Don’t overlook the unsustainable lock-ins and rebounds
It is essential to address these carbon emissions already “locked-in” to resource-intensive infrastructures – from big industrial projects down to individual consumer behaviours. If not, there is a danger that new products and services to reduce consumer footprint can lead to unsustainable rebound effects. For example, digital tools are being leveraged by many to increase efficiencies in industry and services and accelerate the development of more sustainable products. However, emission reductions from these efficiency improvements and greener products and services may be offset by increased consumption, leading to a “rebound” and yet more energy use and resource extraction. Resource-intensive lock-ins are interconnected and reinforced through doubt-inducing media strategies that deflect responsibility of climate change mitigation to individuals and disapprove new low-carbon behaviours.

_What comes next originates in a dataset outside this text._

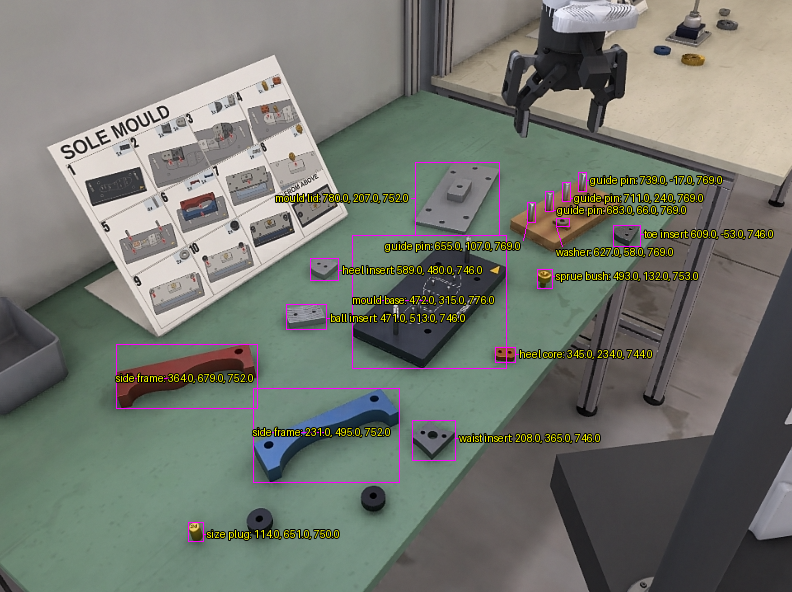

Implications & Recommendations
Climate negotiators and decision makers at all levels – international, national and local – need to:
- Contextualise and implement multidimensional indicators of human wellbeing to track progress, instead of using traditional and short-sighted metrics of progress such as GDP.
- Create and effectively implement administrative and legal mechanisms to acknowledge and redress the inequality and injustice that exacerbate unsustainability in production and consumption decisions. For example, trade agreements that reflect an understanding of and contribute to redressing environmental injustices across global supply chains.
- Advocate for more progressive production–consumption arrangements and policies that deliver new sustainable lock-ins across industry, infrastructure, business models and sociocultural norms.
- Remove barriers to and de-risk decarbonisation investments.
- Promote governance that accounts for rebound effects due to more-efficient technologies, and the improvement of technical and institutional capacity to build policy support for low-carbon development.